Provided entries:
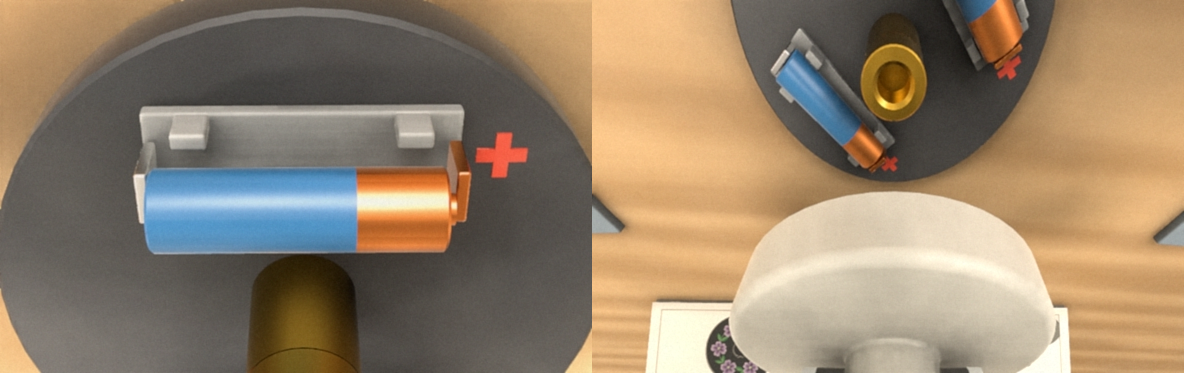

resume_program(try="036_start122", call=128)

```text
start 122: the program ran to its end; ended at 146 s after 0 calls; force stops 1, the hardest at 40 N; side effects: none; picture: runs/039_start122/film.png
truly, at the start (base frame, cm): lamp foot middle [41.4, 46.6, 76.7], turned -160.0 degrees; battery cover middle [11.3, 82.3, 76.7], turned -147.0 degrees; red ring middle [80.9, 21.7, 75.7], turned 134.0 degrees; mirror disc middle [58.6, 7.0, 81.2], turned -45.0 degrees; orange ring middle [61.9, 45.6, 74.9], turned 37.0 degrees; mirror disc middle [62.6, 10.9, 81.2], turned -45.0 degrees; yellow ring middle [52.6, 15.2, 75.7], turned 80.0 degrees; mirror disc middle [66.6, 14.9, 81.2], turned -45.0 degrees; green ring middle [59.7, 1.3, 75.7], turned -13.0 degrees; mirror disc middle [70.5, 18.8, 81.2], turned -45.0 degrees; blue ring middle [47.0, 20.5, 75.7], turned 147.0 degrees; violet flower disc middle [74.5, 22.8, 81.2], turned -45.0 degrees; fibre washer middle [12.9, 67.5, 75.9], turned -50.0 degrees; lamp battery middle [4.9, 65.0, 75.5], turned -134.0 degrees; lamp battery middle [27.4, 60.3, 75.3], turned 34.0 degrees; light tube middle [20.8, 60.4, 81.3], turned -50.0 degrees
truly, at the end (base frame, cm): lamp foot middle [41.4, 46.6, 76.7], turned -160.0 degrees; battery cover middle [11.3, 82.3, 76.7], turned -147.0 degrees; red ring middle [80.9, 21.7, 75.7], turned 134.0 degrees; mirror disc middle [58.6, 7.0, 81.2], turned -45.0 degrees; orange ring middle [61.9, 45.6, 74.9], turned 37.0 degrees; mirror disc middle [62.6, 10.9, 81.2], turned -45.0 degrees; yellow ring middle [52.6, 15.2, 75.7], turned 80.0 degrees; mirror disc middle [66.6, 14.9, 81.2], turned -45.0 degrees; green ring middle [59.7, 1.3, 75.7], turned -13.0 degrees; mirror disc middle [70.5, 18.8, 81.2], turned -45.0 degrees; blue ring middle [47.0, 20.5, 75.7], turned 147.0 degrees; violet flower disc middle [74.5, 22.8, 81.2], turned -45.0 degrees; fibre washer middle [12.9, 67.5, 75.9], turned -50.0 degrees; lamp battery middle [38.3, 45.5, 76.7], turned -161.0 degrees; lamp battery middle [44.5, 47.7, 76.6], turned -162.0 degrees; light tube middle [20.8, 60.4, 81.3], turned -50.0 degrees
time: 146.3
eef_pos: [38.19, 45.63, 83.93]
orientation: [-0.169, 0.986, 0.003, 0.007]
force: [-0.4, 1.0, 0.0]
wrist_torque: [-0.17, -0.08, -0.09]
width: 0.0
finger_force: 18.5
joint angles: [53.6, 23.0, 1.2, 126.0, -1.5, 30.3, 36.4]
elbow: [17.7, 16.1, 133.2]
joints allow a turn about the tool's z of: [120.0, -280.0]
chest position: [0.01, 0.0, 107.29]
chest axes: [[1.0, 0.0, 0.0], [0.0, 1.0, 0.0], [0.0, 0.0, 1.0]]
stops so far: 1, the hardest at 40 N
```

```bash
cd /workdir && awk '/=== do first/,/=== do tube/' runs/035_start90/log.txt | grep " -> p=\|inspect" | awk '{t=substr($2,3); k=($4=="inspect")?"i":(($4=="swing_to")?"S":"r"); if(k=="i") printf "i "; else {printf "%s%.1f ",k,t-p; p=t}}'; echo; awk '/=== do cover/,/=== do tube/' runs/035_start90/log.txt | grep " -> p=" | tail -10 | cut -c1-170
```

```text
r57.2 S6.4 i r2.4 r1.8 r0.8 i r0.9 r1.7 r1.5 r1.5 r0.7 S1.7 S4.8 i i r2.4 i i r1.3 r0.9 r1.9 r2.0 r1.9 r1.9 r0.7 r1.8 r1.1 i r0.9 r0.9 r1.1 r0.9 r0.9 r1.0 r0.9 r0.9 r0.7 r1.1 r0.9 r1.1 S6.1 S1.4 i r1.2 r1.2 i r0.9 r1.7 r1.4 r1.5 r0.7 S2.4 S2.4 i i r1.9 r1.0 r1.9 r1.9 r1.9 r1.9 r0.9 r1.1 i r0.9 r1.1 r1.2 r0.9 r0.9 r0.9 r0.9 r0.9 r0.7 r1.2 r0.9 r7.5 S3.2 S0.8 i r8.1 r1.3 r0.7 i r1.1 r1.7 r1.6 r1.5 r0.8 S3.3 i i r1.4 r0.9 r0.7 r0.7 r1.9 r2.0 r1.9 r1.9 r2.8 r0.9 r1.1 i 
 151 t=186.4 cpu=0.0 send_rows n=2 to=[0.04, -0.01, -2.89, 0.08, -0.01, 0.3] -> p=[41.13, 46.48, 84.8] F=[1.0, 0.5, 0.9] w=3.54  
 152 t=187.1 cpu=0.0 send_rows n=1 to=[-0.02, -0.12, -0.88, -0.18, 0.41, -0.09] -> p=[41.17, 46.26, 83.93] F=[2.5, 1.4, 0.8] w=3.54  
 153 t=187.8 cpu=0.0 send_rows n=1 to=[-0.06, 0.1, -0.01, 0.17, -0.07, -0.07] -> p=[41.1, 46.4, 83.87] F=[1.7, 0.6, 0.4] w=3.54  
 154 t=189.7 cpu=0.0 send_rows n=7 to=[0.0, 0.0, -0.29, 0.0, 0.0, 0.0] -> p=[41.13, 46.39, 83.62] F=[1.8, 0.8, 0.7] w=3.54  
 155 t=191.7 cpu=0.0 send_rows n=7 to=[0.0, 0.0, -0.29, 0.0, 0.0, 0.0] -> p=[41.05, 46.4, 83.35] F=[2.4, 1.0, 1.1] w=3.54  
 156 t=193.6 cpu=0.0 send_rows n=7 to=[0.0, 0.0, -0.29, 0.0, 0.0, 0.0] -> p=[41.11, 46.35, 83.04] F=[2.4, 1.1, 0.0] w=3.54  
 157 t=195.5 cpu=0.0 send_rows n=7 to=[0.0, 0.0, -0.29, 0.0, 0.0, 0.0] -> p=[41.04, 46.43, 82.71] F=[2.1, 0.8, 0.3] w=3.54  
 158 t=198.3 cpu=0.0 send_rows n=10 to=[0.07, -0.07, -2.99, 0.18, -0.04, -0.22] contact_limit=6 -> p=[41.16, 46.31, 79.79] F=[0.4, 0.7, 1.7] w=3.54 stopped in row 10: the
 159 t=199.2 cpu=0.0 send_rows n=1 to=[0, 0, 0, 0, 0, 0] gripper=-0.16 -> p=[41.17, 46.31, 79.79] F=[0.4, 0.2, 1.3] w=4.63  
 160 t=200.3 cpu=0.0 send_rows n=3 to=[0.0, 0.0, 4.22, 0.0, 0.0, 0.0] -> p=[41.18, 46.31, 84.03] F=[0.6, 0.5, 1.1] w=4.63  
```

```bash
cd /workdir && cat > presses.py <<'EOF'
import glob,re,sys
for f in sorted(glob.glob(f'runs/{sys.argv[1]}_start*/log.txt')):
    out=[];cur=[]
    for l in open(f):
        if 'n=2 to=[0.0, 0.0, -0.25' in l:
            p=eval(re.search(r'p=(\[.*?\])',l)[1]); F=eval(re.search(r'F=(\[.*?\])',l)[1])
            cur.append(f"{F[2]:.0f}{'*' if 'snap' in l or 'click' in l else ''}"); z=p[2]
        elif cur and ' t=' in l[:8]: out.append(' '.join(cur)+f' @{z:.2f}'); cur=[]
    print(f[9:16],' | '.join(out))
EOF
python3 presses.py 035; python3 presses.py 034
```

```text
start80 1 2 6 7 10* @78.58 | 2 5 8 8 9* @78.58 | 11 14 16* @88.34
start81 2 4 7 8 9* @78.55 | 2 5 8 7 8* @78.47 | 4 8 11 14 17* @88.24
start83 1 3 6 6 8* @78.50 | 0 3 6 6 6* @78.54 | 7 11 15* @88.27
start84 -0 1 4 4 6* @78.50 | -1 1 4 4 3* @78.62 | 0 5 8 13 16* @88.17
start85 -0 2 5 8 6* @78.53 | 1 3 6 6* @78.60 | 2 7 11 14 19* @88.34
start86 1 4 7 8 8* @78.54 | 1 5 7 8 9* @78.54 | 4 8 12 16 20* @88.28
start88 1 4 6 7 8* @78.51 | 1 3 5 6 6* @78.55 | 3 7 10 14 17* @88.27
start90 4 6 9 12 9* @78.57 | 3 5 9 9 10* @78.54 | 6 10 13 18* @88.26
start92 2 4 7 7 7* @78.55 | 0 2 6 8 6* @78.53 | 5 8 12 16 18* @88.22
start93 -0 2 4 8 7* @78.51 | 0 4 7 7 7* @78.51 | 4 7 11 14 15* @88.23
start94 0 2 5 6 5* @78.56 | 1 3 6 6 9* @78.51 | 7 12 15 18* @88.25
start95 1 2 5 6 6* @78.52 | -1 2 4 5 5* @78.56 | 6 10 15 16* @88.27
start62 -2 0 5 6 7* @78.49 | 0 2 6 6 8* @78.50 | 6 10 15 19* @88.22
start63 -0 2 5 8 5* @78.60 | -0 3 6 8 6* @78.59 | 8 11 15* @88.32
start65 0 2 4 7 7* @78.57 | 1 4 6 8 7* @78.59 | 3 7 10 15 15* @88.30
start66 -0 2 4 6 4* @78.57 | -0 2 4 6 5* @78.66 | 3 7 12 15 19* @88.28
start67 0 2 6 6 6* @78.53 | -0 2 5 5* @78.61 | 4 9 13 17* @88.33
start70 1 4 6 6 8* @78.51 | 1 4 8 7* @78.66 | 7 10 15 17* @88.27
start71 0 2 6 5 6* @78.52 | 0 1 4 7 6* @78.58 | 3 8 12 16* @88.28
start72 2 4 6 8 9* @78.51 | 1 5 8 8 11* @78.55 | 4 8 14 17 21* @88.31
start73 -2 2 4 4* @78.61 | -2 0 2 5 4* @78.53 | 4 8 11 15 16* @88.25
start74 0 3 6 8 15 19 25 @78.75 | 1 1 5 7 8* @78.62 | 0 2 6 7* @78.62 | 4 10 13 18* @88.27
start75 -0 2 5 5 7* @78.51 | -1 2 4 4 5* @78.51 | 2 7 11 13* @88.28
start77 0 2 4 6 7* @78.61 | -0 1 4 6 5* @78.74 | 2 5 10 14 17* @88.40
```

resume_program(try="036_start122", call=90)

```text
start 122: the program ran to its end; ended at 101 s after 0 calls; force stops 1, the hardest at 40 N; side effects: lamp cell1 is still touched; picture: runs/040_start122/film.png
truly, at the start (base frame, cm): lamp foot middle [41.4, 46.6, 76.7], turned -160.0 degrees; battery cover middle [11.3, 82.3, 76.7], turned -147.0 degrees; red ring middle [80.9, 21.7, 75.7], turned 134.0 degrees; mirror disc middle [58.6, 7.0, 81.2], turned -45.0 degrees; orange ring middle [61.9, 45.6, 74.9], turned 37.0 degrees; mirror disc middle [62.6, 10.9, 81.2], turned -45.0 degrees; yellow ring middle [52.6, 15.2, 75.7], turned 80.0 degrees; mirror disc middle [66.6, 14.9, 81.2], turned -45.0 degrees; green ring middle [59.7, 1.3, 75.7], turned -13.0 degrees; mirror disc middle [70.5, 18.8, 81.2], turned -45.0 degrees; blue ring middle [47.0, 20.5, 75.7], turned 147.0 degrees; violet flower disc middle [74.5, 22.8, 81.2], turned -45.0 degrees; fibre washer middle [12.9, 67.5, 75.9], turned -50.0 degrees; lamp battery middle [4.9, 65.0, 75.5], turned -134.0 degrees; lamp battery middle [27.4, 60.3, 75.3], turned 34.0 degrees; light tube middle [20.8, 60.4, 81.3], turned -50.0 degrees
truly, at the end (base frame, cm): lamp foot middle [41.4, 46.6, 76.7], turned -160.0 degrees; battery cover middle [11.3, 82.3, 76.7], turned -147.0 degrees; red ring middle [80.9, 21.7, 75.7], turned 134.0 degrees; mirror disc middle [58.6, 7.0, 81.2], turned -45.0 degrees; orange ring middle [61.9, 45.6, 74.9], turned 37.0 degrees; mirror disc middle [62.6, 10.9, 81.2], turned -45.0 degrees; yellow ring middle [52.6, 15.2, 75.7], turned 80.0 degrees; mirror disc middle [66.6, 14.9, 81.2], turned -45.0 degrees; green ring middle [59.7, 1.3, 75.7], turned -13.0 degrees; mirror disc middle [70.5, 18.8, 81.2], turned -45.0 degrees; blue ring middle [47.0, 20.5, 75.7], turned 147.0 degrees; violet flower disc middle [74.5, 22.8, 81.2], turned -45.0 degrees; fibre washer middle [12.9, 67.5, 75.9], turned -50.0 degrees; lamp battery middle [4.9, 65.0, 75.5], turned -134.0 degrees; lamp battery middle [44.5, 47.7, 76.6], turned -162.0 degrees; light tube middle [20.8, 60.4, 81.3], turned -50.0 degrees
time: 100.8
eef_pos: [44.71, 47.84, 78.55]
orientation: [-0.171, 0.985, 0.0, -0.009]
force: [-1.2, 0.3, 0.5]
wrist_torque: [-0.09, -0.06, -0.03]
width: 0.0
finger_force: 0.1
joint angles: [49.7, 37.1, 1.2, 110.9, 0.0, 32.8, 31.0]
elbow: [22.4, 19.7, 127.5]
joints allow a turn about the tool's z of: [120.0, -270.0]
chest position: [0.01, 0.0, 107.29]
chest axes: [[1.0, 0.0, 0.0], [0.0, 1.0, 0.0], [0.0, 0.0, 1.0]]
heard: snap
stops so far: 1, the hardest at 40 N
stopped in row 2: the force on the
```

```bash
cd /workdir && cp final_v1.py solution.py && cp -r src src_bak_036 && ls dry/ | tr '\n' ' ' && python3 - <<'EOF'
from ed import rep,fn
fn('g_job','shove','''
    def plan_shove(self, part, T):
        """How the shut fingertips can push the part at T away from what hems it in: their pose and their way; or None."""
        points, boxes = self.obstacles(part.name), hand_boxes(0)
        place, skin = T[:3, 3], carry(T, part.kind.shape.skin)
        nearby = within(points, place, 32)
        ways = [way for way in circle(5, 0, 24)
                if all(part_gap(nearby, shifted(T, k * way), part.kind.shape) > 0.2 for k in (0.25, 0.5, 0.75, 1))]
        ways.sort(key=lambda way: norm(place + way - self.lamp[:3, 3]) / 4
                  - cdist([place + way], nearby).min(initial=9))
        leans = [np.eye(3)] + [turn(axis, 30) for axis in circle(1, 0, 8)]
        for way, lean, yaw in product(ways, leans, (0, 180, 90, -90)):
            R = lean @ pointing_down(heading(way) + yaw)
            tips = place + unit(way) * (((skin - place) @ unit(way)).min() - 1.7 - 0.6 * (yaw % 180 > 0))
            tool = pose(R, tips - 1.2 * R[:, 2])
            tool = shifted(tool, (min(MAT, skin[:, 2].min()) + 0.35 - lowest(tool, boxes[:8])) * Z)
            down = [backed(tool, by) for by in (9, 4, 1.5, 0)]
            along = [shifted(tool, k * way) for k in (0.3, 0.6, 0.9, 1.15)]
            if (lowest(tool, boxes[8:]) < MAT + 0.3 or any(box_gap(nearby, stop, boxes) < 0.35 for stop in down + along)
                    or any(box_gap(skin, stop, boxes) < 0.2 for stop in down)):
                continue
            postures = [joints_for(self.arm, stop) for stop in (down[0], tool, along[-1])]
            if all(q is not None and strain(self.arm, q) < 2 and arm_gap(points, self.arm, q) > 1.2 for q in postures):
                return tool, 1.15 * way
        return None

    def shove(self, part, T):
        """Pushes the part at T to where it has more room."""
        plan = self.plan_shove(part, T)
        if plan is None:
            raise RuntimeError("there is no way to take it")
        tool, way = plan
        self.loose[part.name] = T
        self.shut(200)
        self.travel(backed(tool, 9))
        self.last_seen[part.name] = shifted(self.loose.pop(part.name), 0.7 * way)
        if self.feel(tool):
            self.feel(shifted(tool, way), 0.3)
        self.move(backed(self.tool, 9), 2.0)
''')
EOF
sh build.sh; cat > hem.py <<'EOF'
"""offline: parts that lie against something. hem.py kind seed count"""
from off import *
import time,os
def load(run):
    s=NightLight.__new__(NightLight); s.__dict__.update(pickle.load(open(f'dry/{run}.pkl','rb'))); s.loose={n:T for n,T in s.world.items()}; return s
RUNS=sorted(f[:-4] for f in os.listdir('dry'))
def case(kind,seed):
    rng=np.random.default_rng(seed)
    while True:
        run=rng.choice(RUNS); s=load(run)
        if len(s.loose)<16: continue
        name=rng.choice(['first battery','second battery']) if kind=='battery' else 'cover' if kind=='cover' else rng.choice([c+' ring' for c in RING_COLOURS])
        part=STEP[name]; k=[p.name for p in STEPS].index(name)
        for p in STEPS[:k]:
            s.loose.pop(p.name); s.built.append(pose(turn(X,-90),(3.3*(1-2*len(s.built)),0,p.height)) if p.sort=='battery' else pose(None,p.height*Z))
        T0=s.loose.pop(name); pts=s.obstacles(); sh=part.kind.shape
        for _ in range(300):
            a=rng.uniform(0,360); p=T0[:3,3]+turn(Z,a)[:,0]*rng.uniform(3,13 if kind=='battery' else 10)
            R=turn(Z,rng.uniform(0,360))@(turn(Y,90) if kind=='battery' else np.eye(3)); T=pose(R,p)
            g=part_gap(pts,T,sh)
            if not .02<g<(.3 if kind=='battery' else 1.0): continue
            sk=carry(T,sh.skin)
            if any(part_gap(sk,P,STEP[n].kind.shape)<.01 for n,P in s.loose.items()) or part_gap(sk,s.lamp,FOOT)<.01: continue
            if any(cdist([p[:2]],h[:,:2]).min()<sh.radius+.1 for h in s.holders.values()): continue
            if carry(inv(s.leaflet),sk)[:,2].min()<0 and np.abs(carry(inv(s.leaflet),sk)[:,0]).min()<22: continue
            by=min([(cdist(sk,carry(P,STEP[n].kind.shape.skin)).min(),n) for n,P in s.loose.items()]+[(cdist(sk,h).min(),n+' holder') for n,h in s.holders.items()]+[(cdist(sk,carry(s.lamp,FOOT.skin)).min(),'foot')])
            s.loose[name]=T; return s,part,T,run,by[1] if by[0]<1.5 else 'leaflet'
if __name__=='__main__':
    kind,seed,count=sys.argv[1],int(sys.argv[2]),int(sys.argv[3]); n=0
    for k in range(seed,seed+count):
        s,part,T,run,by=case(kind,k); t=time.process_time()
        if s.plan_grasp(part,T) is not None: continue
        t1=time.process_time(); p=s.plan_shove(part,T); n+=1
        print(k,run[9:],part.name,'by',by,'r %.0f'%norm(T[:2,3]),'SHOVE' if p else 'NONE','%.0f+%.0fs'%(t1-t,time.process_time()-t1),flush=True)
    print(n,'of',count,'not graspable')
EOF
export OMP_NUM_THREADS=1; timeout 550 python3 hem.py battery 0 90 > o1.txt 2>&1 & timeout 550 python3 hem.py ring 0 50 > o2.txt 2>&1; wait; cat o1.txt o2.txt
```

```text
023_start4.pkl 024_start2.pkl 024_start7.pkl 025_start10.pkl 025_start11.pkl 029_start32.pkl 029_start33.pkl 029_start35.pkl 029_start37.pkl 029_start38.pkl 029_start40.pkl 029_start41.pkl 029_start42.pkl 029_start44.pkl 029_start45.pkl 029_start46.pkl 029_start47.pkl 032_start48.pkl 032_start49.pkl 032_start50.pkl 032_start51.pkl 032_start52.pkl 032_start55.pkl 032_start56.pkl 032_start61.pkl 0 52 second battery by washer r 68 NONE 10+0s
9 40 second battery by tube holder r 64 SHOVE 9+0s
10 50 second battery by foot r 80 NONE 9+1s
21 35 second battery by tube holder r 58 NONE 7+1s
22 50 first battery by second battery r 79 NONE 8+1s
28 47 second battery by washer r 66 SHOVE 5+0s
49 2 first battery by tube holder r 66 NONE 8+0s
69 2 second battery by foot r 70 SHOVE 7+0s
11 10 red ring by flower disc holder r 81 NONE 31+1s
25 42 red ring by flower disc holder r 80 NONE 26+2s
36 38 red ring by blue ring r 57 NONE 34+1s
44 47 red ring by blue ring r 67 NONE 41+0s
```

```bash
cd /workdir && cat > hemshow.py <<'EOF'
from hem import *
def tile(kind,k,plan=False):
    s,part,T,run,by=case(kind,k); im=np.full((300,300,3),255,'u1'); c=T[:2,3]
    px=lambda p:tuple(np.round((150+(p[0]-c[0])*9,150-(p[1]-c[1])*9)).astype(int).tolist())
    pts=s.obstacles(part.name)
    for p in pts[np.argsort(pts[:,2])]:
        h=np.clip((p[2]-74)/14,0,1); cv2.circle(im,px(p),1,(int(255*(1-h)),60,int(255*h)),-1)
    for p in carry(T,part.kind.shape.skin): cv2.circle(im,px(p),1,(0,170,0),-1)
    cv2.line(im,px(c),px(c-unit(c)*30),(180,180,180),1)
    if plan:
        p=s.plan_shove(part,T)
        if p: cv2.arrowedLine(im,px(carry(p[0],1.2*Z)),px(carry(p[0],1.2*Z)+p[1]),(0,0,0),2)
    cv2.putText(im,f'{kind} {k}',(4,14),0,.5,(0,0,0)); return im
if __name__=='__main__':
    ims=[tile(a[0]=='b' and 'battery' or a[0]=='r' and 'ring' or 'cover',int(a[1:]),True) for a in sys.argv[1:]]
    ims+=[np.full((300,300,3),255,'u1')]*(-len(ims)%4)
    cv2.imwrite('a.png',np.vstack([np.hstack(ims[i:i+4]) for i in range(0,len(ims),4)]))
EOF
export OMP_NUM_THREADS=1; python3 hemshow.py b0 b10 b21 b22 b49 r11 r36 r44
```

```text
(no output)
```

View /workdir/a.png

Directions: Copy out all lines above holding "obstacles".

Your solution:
        points, boxes = self.obstacles(part.name), hand_boxes(0)
        T0=s.loose.pop(name); pts=s.obstacles(); sh=part.kind.shape
    pts=s.obstacles(part.name)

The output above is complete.